In the US there is a lot of debate about mortgages and the various options presented to people. The discussion tends to be a bit of a muddle. The poster child for bad loans is sub-prime. Lumped in together are ARMs and the focus of this post, interest-only loans. Throwing the baby and out with the bath water seems to be the order of the day.
Interest-only loans mean that the borrower is effectively renting the money from the bank. Like any renter they need to pay monthly and at the end they need to return to the bank the money provided.

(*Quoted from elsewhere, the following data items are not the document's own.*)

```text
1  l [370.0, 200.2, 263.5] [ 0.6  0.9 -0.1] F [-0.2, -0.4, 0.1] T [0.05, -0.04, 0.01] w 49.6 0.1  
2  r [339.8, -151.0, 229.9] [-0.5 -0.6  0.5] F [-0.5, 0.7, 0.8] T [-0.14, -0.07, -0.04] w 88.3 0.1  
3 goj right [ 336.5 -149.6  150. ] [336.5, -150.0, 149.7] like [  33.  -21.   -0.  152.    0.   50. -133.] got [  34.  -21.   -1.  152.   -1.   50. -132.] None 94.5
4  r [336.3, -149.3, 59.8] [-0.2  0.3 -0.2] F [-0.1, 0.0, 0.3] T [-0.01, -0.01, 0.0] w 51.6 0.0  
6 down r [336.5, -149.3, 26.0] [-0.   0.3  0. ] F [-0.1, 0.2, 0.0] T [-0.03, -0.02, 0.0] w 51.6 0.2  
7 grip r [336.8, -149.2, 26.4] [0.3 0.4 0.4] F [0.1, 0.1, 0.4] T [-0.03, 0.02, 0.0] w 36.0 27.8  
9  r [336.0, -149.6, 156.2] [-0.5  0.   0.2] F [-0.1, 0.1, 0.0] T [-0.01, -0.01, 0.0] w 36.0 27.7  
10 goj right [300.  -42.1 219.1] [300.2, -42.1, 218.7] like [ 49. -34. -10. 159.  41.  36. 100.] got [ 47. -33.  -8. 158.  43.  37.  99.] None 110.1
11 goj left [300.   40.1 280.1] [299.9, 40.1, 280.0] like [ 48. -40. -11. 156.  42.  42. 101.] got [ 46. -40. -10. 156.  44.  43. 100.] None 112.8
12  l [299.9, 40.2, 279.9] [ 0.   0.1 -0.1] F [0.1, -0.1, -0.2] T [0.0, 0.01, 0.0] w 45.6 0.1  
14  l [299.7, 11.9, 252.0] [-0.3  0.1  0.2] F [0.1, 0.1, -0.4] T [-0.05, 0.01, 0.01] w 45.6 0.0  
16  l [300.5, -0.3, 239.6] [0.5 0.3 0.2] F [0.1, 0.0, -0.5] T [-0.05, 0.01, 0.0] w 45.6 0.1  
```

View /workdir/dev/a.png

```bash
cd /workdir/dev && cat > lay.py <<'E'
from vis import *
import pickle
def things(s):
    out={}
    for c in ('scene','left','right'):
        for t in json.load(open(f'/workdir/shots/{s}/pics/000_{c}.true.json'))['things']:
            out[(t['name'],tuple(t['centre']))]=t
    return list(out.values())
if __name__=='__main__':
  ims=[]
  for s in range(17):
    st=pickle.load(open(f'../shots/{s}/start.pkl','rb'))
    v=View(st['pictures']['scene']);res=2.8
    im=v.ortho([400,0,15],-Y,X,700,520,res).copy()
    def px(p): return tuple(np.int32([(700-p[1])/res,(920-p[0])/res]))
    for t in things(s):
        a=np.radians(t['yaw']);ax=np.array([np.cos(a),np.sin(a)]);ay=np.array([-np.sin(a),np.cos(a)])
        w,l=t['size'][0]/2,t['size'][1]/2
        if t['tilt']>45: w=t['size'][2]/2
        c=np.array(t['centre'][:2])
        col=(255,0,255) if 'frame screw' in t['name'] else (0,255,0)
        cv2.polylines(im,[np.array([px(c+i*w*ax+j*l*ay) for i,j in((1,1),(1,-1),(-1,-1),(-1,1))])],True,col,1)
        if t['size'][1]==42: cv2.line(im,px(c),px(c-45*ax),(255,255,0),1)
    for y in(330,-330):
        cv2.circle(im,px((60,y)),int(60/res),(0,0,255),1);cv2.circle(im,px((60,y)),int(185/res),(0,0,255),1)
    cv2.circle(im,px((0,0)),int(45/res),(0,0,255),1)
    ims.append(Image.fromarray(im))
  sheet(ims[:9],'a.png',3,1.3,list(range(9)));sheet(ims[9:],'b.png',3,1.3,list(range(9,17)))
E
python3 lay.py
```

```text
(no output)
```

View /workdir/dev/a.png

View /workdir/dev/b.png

In the UK, lenders recommend interest-only mortgages for all BTL property. As some might already recognize, BTL is the term used in the UK to refer to rental property. Why should investors only use interest-only mortgages? The banks feel that an investor is holding the property to make money. Both from the rental income and the possible capital appreciation in the future. Paying down the loan balance for an asset that is likely to rise seems to trap capital in the property when that cash can be better used elsewhere. Holding the cash in reserve for emergencies and scheduled repairs is a better use. Using the cash to invest further is another. The lenders just do not see the logic in paying down the principal. Loan pay down is not considered the highest and best use for the rental income.
But how will the lender get paid? If you ask them they will say that either the borrower will refinance to extract equity at some point in the future or the loan will be paid off when the property is sold. Only in the case of falling values will the lender be concerned. As the lender expects a 15% deposit (down payment) they do not see much risk of the asset ending up being worth less than the outstanding balance of the loan.
Interest-only loans for real estate are a tool. Somewhat like a car lease. With a house you are more likely to see the asset’s value rise while it is almost a certainty that the car’s value will drop until all you have is rolling scrap. Leases make sense for many car buyers. Interest-only loans are fine for many investors. You just have to understand the math and the assumptions so you can plan for the future. The future might include falling property values in the short run so plan for alternative outcomes.
When the dot.com meltdown happened even good firms that were making money suffered. In the present sub-prime storm all ARMs, all interest-only loans and all other exotic loans are considered toxic. All sub-prime borrowers were somehow taken advantage of by the lenders. It could never be the borrower made a bad decision and now needs to deal with it. Interest-only is a tool. As a real estate investor it is your responsibility to use the right tool for the task. Do Your Own Research (DYOR).
What about the headlines and the other blogs who say…
The savvy real estate investor focuses on the details of the specific deal. They understand their game. They read the headlines to understand what the public is thinking. They know the headlines are largely crap when it comes to finding great deals. They want motivated sellers to present them with great deals. The headlines condition the sellers that the future is bleak. Sellers who only look at the headlines (the sky is falling, house prices are crashing, news at 11:00 PM) will not act rationally. When speaking to a motivated seller the savvy investor needs to know what is possible using the tools in their toolbox. To solve the seller’s problem while picking up the property at the same time. An interest-only loan is one such tool.
You make your profit when you buy. You collect your cash when you sell or refinance.